L’intelligence artificielle est ainsi mieux perçue du public que les réseaux sociaux, révèle le baromètre, précisant en ce sens que le degré de confiance a tendance à baisser proportionnellement à la connaissance d’un usage ou d’une technologie. « Il nous apparaît clairement que l’IA, usage à mi-chemin de l’efficacité et du fantasme, rentre parfaitement dans ce cycle en bénéficiant d’une confiance plus forte en cet instant car ses mécanismes sont encore peu connus », précise Ludovic Francesconi.

Si une réglementation autour de l’IA doit encore être élaborée, certains s’inquiètent d’une régulation qui serait trop contraignante. L’idéal, pour Eric Barbry, avocat associé chez Racine, serait de travailler sur « une auto-discipline régulée. On pourrait imaginer une régulation qui laisse aux entreprises le choix de mettre en place en interne pour favoriser les comportements éthiques, et de demander à une autorité de régulation de contrôler ces pratiques ».
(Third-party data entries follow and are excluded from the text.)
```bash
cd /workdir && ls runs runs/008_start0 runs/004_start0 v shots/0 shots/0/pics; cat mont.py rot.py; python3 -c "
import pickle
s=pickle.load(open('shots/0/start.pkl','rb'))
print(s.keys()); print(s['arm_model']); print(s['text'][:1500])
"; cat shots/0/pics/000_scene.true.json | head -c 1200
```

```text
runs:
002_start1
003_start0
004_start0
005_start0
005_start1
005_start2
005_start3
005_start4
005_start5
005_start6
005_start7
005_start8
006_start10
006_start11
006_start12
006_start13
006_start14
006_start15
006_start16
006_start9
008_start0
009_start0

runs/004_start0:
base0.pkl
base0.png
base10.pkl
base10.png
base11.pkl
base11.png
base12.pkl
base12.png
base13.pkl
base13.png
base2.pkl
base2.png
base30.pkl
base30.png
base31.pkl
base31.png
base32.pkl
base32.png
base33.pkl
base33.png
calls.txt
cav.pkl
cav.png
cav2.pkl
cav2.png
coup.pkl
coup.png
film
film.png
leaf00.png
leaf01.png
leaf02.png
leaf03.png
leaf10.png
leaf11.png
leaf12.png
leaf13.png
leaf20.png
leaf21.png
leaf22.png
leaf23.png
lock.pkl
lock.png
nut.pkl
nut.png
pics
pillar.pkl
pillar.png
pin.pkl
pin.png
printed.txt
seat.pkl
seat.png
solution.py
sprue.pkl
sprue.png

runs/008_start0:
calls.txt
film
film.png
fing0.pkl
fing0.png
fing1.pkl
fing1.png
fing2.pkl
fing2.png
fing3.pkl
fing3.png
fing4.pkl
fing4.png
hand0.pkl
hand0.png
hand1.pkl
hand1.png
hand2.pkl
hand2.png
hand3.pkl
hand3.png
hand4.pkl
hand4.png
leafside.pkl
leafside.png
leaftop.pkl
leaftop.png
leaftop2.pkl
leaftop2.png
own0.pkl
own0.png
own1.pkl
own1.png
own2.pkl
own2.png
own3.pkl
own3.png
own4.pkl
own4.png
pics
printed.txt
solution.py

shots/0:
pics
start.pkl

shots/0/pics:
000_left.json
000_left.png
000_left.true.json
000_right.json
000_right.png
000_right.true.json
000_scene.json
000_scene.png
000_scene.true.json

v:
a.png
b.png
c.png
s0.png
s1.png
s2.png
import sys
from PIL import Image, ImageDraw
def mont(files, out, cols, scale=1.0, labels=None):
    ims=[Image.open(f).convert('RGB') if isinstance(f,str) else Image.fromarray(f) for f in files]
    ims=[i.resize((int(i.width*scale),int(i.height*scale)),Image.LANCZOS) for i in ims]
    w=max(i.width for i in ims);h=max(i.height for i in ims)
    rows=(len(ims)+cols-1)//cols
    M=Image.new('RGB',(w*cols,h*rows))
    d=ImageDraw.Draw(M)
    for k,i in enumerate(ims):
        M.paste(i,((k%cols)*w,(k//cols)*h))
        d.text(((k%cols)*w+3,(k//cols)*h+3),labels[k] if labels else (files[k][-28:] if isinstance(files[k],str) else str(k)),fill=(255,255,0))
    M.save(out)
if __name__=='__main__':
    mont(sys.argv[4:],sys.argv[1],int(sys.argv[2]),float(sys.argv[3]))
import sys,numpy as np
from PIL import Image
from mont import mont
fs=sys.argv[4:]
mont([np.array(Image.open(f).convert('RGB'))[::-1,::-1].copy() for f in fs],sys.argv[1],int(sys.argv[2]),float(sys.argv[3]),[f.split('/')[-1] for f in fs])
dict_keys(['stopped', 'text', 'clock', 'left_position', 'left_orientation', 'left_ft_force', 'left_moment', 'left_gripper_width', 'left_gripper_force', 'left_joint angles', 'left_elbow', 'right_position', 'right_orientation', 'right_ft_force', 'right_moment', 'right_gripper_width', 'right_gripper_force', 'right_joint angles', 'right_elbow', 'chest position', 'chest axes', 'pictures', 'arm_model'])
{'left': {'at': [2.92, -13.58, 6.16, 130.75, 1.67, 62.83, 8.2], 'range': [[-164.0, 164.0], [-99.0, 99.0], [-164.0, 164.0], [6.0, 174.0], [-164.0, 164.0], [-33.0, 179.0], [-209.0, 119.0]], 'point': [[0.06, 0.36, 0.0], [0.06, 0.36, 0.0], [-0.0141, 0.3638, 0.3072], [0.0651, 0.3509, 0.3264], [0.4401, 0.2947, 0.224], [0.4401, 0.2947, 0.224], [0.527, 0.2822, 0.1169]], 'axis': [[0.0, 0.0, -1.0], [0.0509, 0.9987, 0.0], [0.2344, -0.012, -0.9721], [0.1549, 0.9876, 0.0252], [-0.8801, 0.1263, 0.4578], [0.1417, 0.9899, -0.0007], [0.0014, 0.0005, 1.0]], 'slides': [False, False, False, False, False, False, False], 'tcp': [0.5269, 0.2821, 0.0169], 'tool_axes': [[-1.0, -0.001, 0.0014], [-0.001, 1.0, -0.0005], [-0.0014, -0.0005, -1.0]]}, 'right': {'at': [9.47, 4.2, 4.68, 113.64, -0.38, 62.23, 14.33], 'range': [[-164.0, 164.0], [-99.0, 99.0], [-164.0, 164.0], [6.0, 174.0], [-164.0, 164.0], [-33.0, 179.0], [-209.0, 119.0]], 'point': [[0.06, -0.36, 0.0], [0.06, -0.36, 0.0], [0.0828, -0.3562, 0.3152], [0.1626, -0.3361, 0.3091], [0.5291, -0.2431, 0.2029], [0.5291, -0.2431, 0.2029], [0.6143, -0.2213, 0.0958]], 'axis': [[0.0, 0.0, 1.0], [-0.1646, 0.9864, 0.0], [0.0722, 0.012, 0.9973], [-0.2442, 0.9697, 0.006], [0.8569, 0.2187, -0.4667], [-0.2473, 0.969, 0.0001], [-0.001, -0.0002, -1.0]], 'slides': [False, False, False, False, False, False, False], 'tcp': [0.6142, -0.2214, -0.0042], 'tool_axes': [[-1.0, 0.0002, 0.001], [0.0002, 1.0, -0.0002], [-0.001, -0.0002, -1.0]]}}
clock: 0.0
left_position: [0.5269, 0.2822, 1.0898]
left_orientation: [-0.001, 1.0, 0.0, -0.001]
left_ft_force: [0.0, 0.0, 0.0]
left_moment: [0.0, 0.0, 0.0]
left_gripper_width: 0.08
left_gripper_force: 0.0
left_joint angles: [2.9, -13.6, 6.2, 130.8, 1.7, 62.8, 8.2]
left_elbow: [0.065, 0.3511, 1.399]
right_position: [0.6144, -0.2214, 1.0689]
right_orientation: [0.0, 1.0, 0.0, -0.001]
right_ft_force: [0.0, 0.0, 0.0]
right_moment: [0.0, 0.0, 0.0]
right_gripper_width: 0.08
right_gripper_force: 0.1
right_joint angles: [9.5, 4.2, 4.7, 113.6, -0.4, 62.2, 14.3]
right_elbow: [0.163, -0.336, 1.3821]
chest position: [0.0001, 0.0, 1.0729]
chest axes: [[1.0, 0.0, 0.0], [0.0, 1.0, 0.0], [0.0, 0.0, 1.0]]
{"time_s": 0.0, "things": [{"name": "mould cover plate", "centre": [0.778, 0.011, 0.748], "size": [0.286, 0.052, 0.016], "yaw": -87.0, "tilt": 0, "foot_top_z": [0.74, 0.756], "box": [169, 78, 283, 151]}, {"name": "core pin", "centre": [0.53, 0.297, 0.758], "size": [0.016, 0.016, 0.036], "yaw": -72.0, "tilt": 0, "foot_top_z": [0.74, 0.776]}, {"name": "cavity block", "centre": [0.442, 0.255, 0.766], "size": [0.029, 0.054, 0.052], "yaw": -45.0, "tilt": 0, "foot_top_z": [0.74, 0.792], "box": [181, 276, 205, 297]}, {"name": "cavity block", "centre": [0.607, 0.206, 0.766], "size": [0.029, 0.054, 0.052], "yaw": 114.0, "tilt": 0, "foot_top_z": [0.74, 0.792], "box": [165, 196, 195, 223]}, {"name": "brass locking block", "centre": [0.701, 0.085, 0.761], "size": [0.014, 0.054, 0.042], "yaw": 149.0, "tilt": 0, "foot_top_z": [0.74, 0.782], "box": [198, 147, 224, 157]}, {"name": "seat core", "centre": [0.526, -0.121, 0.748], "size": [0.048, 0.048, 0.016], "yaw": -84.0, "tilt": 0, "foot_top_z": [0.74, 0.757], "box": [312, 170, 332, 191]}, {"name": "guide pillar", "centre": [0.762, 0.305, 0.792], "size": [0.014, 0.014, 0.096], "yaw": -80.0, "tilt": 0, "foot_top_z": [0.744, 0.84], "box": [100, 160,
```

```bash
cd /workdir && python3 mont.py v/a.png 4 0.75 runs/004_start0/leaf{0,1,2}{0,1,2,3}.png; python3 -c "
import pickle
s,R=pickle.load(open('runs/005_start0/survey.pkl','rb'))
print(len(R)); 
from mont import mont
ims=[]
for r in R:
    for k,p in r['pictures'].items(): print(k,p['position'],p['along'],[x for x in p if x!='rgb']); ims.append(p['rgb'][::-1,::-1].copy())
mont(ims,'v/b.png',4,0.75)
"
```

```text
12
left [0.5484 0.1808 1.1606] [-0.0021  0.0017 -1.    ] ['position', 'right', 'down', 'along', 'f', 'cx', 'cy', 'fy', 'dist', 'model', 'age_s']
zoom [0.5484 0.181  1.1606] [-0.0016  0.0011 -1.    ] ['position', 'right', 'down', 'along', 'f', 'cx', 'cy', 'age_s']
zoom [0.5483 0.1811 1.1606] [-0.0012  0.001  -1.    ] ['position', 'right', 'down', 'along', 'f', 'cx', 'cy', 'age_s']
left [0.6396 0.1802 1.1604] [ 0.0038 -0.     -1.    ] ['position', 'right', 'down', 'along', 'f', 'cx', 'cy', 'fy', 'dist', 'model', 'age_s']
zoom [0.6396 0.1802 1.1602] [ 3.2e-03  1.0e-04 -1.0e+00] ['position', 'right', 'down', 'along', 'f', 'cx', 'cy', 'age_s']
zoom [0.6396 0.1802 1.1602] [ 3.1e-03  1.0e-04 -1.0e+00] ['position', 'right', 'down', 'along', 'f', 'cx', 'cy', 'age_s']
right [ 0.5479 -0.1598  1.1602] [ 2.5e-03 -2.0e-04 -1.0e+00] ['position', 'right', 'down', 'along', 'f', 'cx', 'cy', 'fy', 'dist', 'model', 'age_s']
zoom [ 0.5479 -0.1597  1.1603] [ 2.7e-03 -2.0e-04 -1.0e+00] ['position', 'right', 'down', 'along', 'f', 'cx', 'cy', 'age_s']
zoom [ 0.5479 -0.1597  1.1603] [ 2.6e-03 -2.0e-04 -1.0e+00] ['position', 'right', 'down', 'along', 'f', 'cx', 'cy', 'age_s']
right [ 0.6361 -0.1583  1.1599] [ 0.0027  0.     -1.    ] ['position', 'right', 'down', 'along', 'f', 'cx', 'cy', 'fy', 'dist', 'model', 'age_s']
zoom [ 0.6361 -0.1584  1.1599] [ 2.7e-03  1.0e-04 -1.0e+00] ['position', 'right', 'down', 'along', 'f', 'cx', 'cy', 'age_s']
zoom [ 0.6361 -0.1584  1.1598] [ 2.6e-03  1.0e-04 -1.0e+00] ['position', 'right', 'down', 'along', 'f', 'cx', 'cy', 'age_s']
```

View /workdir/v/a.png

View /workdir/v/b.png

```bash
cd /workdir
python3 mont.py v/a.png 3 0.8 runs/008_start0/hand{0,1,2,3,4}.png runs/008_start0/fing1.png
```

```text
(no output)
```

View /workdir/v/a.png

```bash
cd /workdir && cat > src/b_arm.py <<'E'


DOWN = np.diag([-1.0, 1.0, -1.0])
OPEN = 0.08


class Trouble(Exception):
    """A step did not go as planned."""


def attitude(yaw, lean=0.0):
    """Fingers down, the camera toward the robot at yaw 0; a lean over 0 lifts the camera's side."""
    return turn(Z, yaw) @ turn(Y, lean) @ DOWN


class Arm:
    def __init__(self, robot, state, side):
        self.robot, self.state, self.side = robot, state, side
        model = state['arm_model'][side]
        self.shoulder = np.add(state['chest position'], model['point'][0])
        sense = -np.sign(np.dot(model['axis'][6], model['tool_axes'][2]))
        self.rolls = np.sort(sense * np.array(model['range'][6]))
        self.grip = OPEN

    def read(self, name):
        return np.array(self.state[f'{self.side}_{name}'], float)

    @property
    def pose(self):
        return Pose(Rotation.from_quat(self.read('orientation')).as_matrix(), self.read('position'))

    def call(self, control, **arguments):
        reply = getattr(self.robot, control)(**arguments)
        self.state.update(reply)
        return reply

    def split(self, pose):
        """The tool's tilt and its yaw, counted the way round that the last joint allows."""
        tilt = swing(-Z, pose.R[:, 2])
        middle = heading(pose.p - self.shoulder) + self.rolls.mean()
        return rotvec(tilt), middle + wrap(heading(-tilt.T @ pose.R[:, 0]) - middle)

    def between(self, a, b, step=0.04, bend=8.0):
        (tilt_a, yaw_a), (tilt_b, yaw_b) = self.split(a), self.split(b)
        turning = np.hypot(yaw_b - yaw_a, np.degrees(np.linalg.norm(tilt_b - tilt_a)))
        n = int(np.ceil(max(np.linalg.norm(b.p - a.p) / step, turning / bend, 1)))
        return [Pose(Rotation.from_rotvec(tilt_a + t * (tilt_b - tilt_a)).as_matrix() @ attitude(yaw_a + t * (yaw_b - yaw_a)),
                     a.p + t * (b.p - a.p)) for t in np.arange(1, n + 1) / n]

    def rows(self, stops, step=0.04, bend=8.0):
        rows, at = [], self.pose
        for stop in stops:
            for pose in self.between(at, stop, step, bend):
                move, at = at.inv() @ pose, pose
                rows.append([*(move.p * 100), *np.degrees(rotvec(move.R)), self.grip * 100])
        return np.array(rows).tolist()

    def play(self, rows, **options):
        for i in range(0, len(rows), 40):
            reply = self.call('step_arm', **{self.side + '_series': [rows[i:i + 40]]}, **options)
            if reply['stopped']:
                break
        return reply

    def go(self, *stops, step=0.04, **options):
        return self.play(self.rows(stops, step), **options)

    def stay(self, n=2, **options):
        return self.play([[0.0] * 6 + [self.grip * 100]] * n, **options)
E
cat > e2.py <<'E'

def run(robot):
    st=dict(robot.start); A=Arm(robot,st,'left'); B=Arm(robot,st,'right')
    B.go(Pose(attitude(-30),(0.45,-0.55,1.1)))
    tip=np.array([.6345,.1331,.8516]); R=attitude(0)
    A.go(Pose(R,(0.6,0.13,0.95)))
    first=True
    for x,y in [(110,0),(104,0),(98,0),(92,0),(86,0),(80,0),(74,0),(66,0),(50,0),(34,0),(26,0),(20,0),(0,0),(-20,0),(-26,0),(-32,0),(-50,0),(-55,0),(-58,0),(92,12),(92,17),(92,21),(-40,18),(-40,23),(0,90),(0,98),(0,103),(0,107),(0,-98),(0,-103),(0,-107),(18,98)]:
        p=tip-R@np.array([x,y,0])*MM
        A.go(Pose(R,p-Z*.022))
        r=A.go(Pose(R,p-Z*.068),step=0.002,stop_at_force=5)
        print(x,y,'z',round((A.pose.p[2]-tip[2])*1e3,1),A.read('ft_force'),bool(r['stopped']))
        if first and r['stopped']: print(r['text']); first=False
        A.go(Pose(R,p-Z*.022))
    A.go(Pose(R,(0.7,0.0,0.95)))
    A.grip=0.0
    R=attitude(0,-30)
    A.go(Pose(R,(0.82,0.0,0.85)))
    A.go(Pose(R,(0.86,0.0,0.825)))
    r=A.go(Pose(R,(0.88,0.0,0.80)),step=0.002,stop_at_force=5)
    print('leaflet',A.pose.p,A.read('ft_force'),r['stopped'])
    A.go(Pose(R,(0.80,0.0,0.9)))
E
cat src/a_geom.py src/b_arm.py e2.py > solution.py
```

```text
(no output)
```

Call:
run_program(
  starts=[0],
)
D’une façon générale, le corpus législatif français est « encore loin d’être adapté au monde dans lequel nous vivons », rappelle Cédric O.

L’un des prochains grands volets réglementaires concerne l’identité numérique, qui devrait arriver à échéance en juin 2021, avec l’arrivée des nouvelles cartes d’identité numériques. « La question de l’identité numérique est nécessaire pour développer un certain nombre de services dans le secteur public comme privé », explique Cédric O. Selon le ministre, c’est à l’Etat de se charger du sujet de l’identité numérique, sous peine de voir d’autres organisations s’en occuper.

La régulation des plateformes numériques est également regardée de près en ce moment au niveau européen, afin de faire émerger « une régulation spécifique des organisations structurantes et systémiques », poursuit Cédric O. Là encore, le temps long est de rigueur et Cédric O s’attend à ce que les discussions prennent « un an ou deux ans » avant d’aboutir à une régulation « pour les 20-30 années à venir ».